PSNC Energy Files for Rate Increase to Recover Operation and Expansion Costs
PSNC Energy, a wholly owned subsidiary of SCANA Corporation (NYSE: SCG), filed an application today with the North Carolina Utilities Commission requesting a general increase of approximately $20.4 million, or 2.99 percent, in annual revenue. If the request is approved, the average year-round residential customer would see a monthly increase of approximately $2.98.
The rate increase request is the direct result of the company’s need to recover costs related to operating and expanding its pipeline system. Since its last rate case filing in 2006, PSNC Energy has spent more than $188 million to upgrade and extend its gas delivery system. The company has installed more than 900 miles of transmission and distribution mains and added nearly 32,000 customers to its system.

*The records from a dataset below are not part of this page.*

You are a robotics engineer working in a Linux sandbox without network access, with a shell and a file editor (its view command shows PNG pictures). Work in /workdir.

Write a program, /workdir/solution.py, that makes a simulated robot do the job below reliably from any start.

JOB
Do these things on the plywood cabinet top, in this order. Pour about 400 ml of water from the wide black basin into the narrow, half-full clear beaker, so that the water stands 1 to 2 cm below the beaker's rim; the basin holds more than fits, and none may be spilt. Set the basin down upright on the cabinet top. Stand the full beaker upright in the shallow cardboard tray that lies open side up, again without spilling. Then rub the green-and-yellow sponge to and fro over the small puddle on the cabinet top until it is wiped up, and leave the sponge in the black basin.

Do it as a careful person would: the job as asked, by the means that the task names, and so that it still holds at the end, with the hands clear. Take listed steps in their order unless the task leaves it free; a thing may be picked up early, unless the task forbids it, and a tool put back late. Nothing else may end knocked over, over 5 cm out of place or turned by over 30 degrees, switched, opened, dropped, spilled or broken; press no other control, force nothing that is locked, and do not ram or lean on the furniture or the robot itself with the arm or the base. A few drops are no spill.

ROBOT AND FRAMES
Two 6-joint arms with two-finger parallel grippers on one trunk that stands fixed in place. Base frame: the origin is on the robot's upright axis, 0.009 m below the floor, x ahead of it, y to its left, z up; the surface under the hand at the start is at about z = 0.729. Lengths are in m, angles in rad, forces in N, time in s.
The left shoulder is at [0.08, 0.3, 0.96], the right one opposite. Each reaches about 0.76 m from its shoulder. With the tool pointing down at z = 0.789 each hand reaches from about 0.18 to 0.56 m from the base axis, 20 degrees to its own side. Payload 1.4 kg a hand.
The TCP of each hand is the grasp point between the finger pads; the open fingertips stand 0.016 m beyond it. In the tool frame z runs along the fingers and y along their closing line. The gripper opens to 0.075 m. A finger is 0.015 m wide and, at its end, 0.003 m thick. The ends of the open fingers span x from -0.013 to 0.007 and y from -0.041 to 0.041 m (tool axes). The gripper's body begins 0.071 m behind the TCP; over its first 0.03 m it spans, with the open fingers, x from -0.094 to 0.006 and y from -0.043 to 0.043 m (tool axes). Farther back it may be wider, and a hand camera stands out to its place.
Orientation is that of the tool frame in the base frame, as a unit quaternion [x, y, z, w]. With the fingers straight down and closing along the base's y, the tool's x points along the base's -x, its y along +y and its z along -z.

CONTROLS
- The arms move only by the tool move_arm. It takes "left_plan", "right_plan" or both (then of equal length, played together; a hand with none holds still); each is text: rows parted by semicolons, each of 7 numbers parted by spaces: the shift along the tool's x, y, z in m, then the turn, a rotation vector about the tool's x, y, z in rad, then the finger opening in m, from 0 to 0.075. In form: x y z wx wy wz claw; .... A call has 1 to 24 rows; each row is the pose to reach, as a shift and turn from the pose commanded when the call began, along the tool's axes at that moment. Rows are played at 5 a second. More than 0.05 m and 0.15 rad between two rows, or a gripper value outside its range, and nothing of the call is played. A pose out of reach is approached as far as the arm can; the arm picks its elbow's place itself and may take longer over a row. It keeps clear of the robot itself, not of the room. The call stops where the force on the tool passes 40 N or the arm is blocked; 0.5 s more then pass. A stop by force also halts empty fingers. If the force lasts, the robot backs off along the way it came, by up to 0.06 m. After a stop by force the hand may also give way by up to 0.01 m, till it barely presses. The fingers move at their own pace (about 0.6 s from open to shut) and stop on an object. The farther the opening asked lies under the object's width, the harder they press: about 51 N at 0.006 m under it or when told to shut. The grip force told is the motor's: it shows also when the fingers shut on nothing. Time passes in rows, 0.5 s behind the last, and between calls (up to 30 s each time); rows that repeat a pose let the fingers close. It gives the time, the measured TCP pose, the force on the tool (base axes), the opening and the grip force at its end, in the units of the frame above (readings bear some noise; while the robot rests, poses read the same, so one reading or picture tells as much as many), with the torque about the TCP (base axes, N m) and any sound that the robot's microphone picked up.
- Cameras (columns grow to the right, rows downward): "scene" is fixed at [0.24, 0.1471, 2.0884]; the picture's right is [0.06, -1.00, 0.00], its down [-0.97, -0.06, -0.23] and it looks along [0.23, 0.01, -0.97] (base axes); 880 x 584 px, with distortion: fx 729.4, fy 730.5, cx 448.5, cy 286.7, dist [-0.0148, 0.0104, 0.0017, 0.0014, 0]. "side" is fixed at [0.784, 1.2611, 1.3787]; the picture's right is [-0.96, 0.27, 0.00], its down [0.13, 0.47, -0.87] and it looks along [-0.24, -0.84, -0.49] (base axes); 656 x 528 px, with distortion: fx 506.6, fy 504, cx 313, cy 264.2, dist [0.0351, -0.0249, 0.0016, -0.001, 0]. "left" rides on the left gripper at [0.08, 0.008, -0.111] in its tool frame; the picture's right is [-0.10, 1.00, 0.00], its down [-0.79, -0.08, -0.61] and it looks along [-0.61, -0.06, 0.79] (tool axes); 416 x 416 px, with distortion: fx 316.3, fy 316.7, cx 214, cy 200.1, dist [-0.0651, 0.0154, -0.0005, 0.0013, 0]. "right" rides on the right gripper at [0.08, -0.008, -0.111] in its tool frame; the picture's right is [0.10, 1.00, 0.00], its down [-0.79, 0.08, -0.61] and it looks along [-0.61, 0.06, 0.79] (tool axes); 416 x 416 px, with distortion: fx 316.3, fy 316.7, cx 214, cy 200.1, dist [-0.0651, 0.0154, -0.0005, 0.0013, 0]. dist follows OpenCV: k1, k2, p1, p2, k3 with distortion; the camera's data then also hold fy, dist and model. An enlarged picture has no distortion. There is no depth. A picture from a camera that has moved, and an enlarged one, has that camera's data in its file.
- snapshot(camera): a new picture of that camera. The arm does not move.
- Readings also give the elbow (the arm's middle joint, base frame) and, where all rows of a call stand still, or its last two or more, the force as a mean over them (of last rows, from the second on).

“We serve one of the faster growing service territories in the country, and we are continuing to invest in our system to meet the needs of our customers,” said PSNC Energy President and Chief Operating Officer Rusty Harris. “We must be able to recover costs associated with maintaining and growing our infrastructure. Doing so is essential to our ability to continue providing safe and reliable natural gas service to our customers.”
In its rate case application, PSNC Energy is also requesting to implement a customer usage tracker (CUT), a rate decoupling mechanism that breaks the link between revenues and the amount of natural gas sold. If approved, the CUT would apply to residential and commercial customers and would allow the company to periodically adjust its base rates based on customer consumption.
Finally, PSNC Energy is proposing several conservation initiatives and asking the Commission to approve recovery of costs associated with them. The company’s proposed initiatives include an in-home energy audit and weatherization program, a rebate program for customers who replace existing natural gas appliances with more efficient natural gas equipment, and discount rates for homes and businesses that meet certain energy efficient standards.
“Our customers have demonstrated their interest in conservation measures, and we want to support their efforts,” said Harris.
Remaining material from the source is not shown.